Daniel Kaufmann and Aart Kray of the World Bank even came up with the "300% dividend", which claimed that in the long run, a country's income per head rises by roughly 300% if it improves its governance by one standard deviation. They find that while every rich country with the arguable exceptions of Italy and Greece scores well on rule-of-law measures, most poor countries do not.

Harvard economist Dani Rodrik, the leading proponent of the "institutionalist" school of development economics, argues that the quality of institutions have the biggest influence on incomes across developing world. In contrast, both trade and geography have limited role in influencing incomes and economic growth.

While the broader definition of rule of law involves protecting civil and political rights of individuals, its more relevant meaning refers to "property rights and the efficient administration of justice", which provides stability to the political and economic systems. Economists see stable, predictable laws as encouraging investment and growth. Such institutional reforms include strengthening judicial institutions, contract enforcement processes, and law enforcement machinery.

Many development economists even see rule of law as a desirable end in itself. Dani Rodrik has dwelt on the intrinsic importance of the rule of law, transparency, voice, accountability, or effective government, and even claims that "good governance is development itself". He feels that good governance should focus on strengthening those "institutional arrangements that can best relax the constraints on growth".
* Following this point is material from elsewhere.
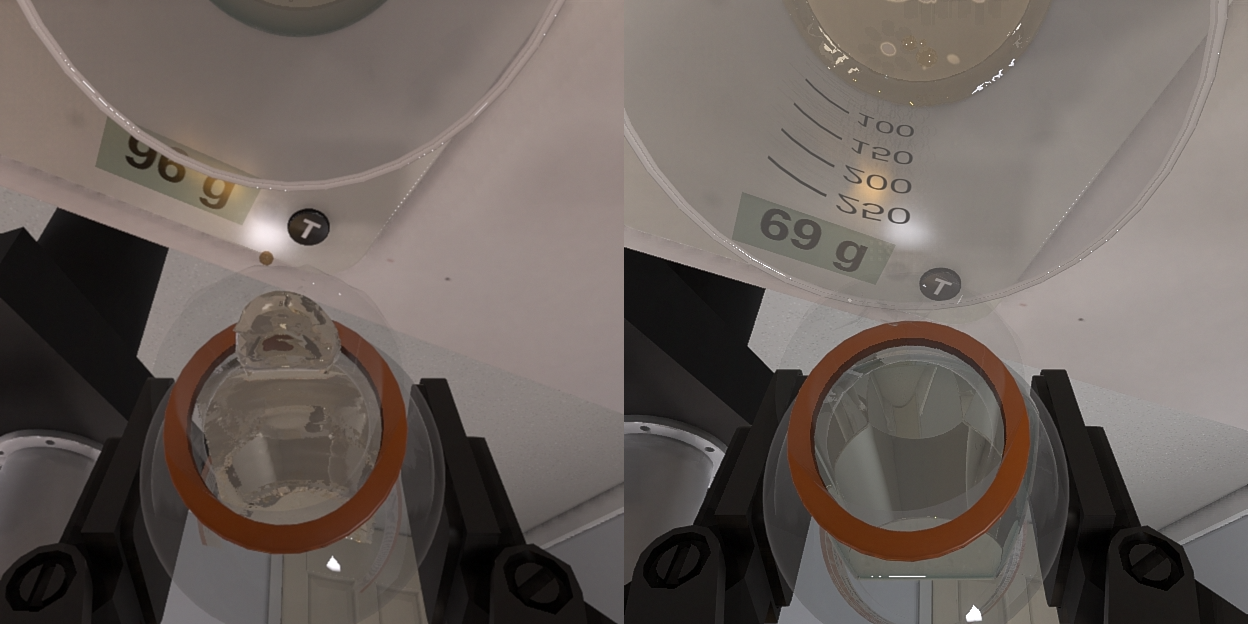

While this chain of deduction appears plausible, the evidence so far may not be enough to conclusively establish which way the causation link runs, from rule of law to economic growth or vice-versa. Most often, economic growth by itself can be a strong stimulus for development of rule of law institutions.

Brookings' Global Economy and Development COnference has a set of six working papers that debate what works and what doesn't in fighting poverty and addressing the development challenge. (From Marginal Revolution)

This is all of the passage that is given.